Иногда с Ганешем трудно иметь дело, особенно когда он возвращается от родителей. С вокзала мы отправились прямиком на мою новую квартиру и всю дорогу ругались. Мы продолжали ругаться и дома, поедая подогретое пюре из чечевицы — дал. Только не подумайте, что его приготовила я. Еду привез Ганеш из Хай-Уикема в пластиковом контейнере. Историю Алкаша Алби пришлось повторить бесчисленное множество раз.
— Я верю ему, — сказала я. — Главным образом из-за подробностей. Например, о тряпке, пропитанной хлороформом или еще какой-то дрянью.
Ган отложил вилку.
— Да перестань, такое кто угодно может придумать!
— А еще лента, как у Алисы в Стране чудес…
— Что?
Я объяснила, что это такое.
— Он ведь мог описать девушку как угодно, но такую подробность вряд ли выдумаешь. Он видел ее! И потом, то, что он бродяга, вовсе не значит, что он лишен наблюдательности.
Ган отодвинул тарелку.
— Думаешь, я чего-то не знаю о том старике? Ты ошибаешься. Он вечно ошивается в нашей части города. Просто тебе раньше везло, и ты на него не натыкалась. Тебе повезло еще и в том, что ты познакомилась с ним в хороший день. Он часто проходит мимо магазина дяди Хари. Обычно он пьян в стельку, и чем он пьянее, тем агрессивнее. Ковыляет мимо, потрясая кулаком, пристает ко всем прохожим и угрожает их поколотить. Хари выбегает и закрывает дверь, чтобы он не вломился в магазин.
— Не знаю, зачем Хари вообще понадобилось заводить магазин, — язвительно заметила я. — Ведь он не доверяет никому из покупателей! Того и гляди, наживет себе язву желудка. Почему бы ему не заняться чем-нибудь другим — таким делом, которое не привлекает шпану? В нашем квартале, например, не хватает химчистки.
Ганеш просиял:
— Мы с тобой могли бы…
— Нет, Ган, не могли бы!
— Химчистка — дело хорошее!
— Не выношу запаха химикатов, — решительно возразила я.

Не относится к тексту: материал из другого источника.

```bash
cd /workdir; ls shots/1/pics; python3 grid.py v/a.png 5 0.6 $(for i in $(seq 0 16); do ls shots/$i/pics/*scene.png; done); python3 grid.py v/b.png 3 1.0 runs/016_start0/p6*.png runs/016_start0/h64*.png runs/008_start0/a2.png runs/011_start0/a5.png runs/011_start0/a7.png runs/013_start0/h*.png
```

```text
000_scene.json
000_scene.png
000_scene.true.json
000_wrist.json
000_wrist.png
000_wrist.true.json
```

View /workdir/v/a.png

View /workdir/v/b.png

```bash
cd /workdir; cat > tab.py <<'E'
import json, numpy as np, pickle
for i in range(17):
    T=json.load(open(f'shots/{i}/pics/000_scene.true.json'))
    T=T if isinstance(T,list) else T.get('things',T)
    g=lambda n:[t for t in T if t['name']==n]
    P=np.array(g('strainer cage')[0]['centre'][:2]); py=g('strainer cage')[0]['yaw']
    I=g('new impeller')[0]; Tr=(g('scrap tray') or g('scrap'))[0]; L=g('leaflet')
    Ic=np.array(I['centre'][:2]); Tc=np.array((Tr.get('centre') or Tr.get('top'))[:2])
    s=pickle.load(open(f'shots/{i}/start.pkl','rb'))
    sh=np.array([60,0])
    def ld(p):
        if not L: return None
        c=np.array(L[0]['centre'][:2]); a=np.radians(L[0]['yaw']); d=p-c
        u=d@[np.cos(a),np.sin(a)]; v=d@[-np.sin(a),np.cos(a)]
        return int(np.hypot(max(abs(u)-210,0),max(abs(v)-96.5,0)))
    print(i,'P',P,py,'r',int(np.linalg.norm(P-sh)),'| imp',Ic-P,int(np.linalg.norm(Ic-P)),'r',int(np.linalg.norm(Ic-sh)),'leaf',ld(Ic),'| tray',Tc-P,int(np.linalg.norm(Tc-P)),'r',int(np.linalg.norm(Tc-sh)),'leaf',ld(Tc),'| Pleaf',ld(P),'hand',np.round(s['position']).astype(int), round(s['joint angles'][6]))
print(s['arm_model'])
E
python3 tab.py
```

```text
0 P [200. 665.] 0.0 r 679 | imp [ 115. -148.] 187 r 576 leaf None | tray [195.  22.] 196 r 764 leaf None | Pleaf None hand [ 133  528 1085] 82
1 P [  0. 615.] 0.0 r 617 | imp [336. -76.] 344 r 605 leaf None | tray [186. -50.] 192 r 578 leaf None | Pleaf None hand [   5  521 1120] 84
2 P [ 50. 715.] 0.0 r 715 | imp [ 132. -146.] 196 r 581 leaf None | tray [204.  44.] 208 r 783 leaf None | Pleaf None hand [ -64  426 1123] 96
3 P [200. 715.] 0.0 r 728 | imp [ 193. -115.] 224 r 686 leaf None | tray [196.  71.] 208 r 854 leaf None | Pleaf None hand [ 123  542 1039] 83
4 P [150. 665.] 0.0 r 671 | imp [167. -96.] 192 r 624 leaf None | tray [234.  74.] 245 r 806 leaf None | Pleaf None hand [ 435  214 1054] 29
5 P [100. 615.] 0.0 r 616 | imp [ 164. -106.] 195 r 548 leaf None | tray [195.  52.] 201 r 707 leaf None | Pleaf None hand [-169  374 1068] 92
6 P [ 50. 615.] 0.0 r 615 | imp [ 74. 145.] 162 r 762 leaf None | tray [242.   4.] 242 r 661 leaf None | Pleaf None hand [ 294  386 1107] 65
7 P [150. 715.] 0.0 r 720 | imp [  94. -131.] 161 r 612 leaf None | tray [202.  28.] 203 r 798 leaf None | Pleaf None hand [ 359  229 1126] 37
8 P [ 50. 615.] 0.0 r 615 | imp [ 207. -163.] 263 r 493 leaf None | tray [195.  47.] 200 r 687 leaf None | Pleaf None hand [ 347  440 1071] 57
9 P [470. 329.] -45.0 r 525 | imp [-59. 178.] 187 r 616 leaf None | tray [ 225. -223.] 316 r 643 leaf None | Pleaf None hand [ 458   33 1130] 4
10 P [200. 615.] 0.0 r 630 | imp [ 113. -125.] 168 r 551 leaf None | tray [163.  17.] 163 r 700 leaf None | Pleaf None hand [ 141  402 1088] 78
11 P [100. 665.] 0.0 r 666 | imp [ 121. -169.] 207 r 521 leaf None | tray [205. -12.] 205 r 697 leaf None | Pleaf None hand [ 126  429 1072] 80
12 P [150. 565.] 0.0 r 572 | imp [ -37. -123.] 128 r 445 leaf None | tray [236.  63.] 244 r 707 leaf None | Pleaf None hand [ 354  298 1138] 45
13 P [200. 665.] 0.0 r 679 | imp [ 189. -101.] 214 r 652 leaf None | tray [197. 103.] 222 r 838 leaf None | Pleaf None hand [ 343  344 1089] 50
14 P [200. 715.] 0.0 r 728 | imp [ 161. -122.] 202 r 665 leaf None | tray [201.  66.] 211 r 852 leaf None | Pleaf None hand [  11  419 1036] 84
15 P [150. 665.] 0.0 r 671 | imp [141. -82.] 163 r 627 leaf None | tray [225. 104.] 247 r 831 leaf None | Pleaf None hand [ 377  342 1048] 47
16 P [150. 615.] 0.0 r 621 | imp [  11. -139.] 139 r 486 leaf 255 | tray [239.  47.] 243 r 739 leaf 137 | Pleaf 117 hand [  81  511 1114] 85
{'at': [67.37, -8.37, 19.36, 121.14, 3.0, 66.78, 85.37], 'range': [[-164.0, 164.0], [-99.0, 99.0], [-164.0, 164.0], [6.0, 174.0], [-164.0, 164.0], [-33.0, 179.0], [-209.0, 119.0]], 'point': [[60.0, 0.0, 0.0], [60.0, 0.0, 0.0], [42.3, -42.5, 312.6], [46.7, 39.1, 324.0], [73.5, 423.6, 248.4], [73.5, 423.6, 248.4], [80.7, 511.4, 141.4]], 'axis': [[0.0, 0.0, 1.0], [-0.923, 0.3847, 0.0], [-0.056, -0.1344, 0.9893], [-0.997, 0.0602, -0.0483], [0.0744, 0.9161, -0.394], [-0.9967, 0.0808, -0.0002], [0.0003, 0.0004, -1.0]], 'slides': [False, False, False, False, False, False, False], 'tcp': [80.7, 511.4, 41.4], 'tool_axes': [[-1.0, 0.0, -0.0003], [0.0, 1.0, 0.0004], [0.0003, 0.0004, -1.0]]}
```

Мы возобновили давний спор. Все мы о чем-то мечтаем, как я и сказала Дафне. Ган мечтает о том, чтобы мы с ним вместе открыли какое-нибудь небольшое предприятие. Но при мысли о том, что я буду привязана к месту, меня передергивает. Какая же это мечта? Я прекрасно понимаю, из-за чего так психует Хари. Если мы с Ганешем тоже откроем магазинчик или химчистку, я скоро стану, как Хари, глотать травяные пилюли и доработаюсь до раннего инфаркта. Одна мысль о том, что я буду к чему-то привязана, наполняет меня, как говорят психологи, сильными негативными переживаниями, иными словами, пугает до дрожи.
Сейчас у меня нет ни работы, ни семьи. Зато у меня была — и есть — независимость, которую я ценю все больше и больше, когда вижу, какую цену платят другие за то, что отказались от своей независимости. Вот почему мы так хорошо спелись с Дафной. Ну а если ничем не владеешь, в том тоже нет ничего плохого. Если ты ничем не владеешь, значит, ничто не владеет тобой. Теперь у меня есть приличное жилье, но, кроме крыши над головой, у меня нет больше ничего. Кроме, конечно, такого друга, как Ган, что дорогого стоит.
Но возьмем, к примеру, самого Ганеша. У него целая куча добрых, хороших, любящих родственников. И все они возлагают на него большие надежды. Чужие надежды — тяжелое бремя для любого человека. На меня никто никаких надежд не возлагает — точнее, уже не возлагает. Когда-то на меня возлагали надежды папа и бабушка Варади, но я их подвела. Мне очень стыдно, и я всю жизнь буду жалеть о том, что не оправдала их ожиданий, но поделать с этим уже ничего не могу. Прошлое изменить никому не дано. Можно лишь учиться на собственных ошибках, что тоже нелегко. «Учись на своих ошибках!» — говорят все с разной степенью самодовольства.